Offensive Art

There's an interesting debate going on over at MSV over an image.

The image is a mosaic of human beings plummeting to the ground from the Twin Towers on 9-11-01.

Some folks are repulsed, others defend the work.

And it is a work. Of art. Someone assembled those images in exactly that way to evoke an emotional or intellectual reaction from you. Just because the topic is one so personal and the images so familiar, doesn't make it anything else. It's been constructed for you.

In my opinion, the artist is trying to shock and repulse us, to grind our noses in the brutality and inhumanity of the acts performed by 19 sociopaths. To not only force us to remember the day, but to experience it in the horror of the subjects' final moments.
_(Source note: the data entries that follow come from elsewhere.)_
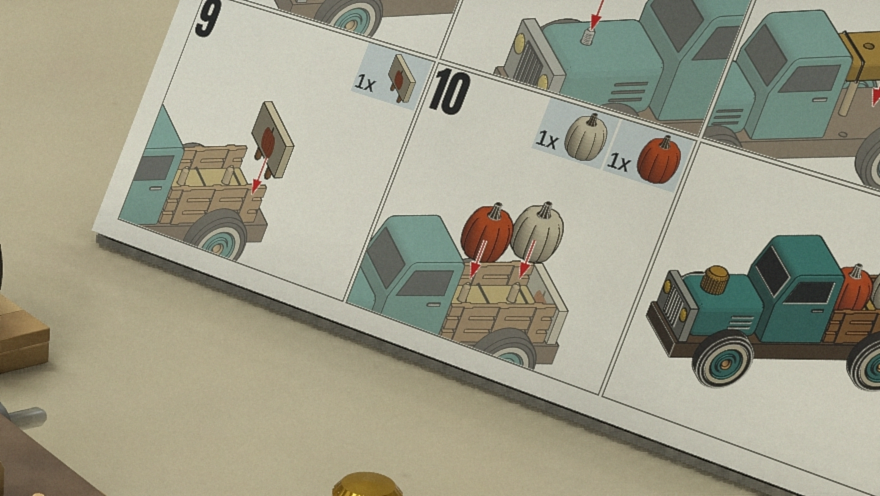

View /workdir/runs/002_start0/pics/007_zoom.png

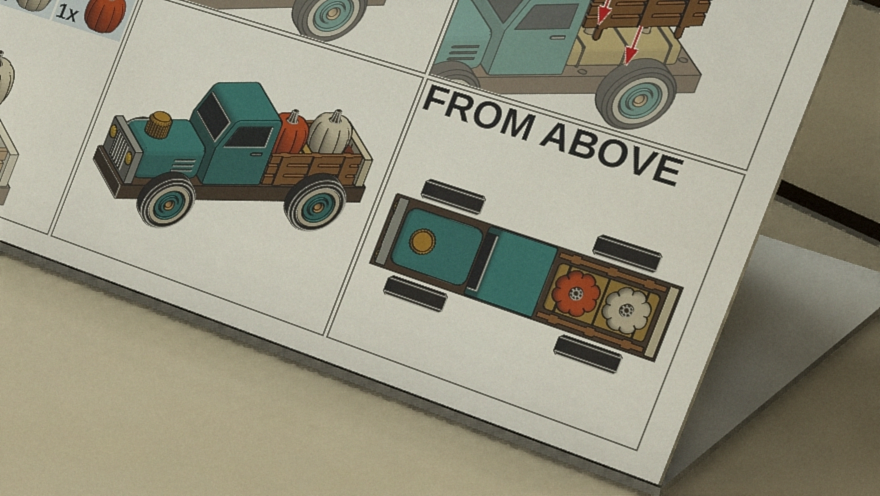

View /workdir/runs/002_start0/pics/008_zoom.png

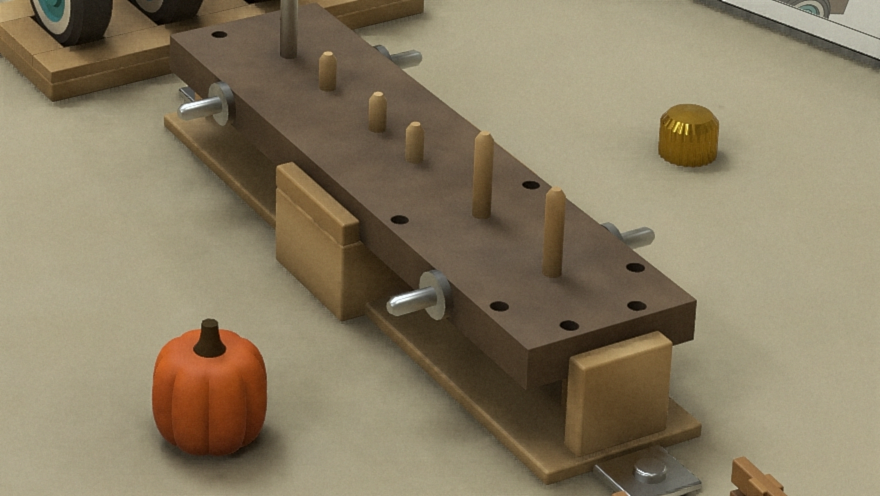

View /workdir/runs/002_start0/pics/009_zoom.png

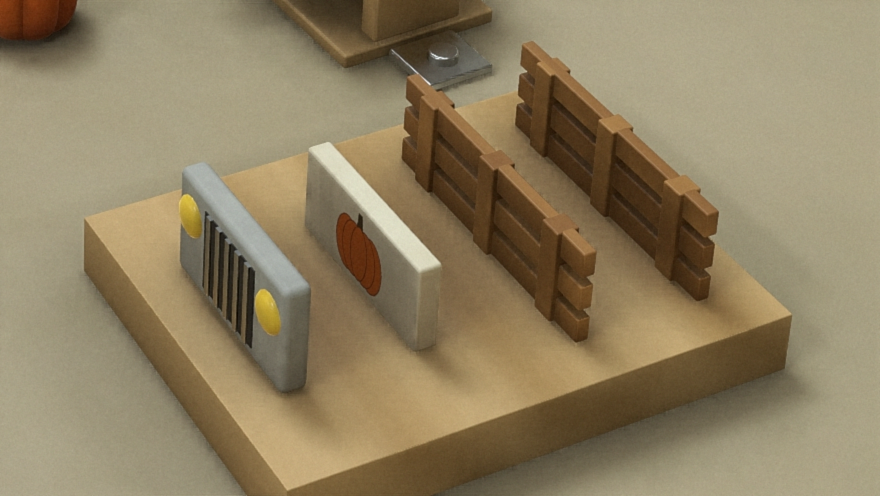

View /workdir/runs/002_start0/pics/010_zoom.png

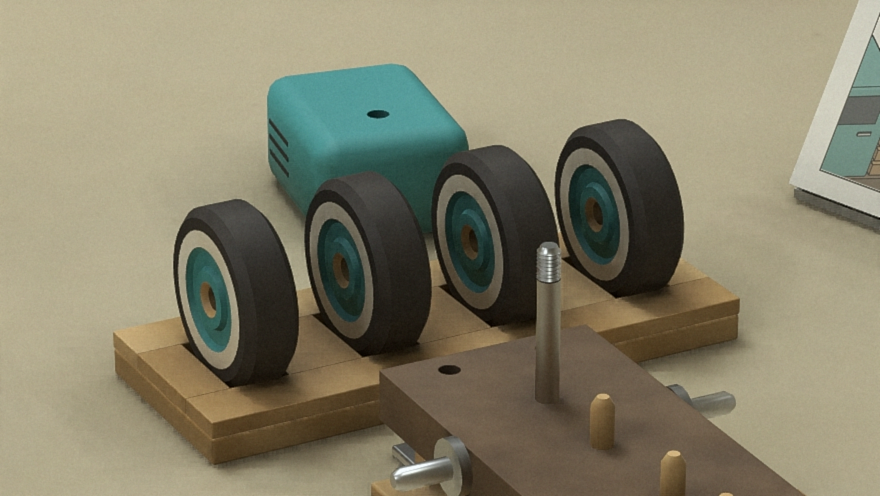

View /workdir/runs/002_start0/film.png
Do I like the piece? No. I hate it.

And I'm repulsed.

Am I offended? Well, yes.

I don't care for 9-11 being repackaged as art (visual or music or theater) for public consumption. Which doesn't make it wrong. These are my feelings.

I respect the right and freedom of anyone to create the art they choose. And to display it.

I (GA) had my own personal experience producing a piece of 'art'- a political graphic, branded 'offensive' for which I was pilloried. You know what I mean.

The image I created was supposed to be repulsive as both pun and metaphor for some really bad ideas espoused by a slate of School Board candidates. Well, it was pulled out of context off this site by a rabid political partisan to damage my reputation and score a political hit, but in fact ... he put GA on the map. So to speak.

Such is the power of offensive art.

But what is offensive? And offensive to whom?

It is completely subjective.

As food for thought, here are a few pieces of art labeled 'offensive' for your viewing displeasure.

Information noted as available.

Artist: George Schneider, April 2008

Behold an actual dying person. On the floor of an art gallery. From ArtCulture.com:

Currently, he’s seeking already-dying volunteers to lay in an art gallery, alone, in view of uneasily curious onlookers who anticipate nothing more than for the subject to take his or her last breath, so Schneider can simply capture what he calls, “the beauty in death.”

Next:

Artist: David Cerny, Title, "Shark"

Here we have a representation of former Iraqi dictator Saddam Hussein floating in a tank of formaldehyde. From ArtCulture.com:

David created this art with his philosophical belief in the “impossibility of death in the minds of something living.” Which only strikes one thought within me which is: is he really trying to keep Saddam alive? At any rate, Shark is a realistic depiction of that despotic dictator we all have grown to know and view in obscurity so well.

Another piece by the same artist:

Artist: David Cerny

This fountain is in Prague. And what you don't see from the still image is that the privates of these 2 gentlemen oscillate from side-to-side. Okay...

Next one:

Artist: Kate Fretz, Title "Blessed Art Thou", 2007

A divine Angelina Jolie with her children hover over a checkout line at Walmart. I found this piece on on a blog where the blogger muses on the nature of offensive art.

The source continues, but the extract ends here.